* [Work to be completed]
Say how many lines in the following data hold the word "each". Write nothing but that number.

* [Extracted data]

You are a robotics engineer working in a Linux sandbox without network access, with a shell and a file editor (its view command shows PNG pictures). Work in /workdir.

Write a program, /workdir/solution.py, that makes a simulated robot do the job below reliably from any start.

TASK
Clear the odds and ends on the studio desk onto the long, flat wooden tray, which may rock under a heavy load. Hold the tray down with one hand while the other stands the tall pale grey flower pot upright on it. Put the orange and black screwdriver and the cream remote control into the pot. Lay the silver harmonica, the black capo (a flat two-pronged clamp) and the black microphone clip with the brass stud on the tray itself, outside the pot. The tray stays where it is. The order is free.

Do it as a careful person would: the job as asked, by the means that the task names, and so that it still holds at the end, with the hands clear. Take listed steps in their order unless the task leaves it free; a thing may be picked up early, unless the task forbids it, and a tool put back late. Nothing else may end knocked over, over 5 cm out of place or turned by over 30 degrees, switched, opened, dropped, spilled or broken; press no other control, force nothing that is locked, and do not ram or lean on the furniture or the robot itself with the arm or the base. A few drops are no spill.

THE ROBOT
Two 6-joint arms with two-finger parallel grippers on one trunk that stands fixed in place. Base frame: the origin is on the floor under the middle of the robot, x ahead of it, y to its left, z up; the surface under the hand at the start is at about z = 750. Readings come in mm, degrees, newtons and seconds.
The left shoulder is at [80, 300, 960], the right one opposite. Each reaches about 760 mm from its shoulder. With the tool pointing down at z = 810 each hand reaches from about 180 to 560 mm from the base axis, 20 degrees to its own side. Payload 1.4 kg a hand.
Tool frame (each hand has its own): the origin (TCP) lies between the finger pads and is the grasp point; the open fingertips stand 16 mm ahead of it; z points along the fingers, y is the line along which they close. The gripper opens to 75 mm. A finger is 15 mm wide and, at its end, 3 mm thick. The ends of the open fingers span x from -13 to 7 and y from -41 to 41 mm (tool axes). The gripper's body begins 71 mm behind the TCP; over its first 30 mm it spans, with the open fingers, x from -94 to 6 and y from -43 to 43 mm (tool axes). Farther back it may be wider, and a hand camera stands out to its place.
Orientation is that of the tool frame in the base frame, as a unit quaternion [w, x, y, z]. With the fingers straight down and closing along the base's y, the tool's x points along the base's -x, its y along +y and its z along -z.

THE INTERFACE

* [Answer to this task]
2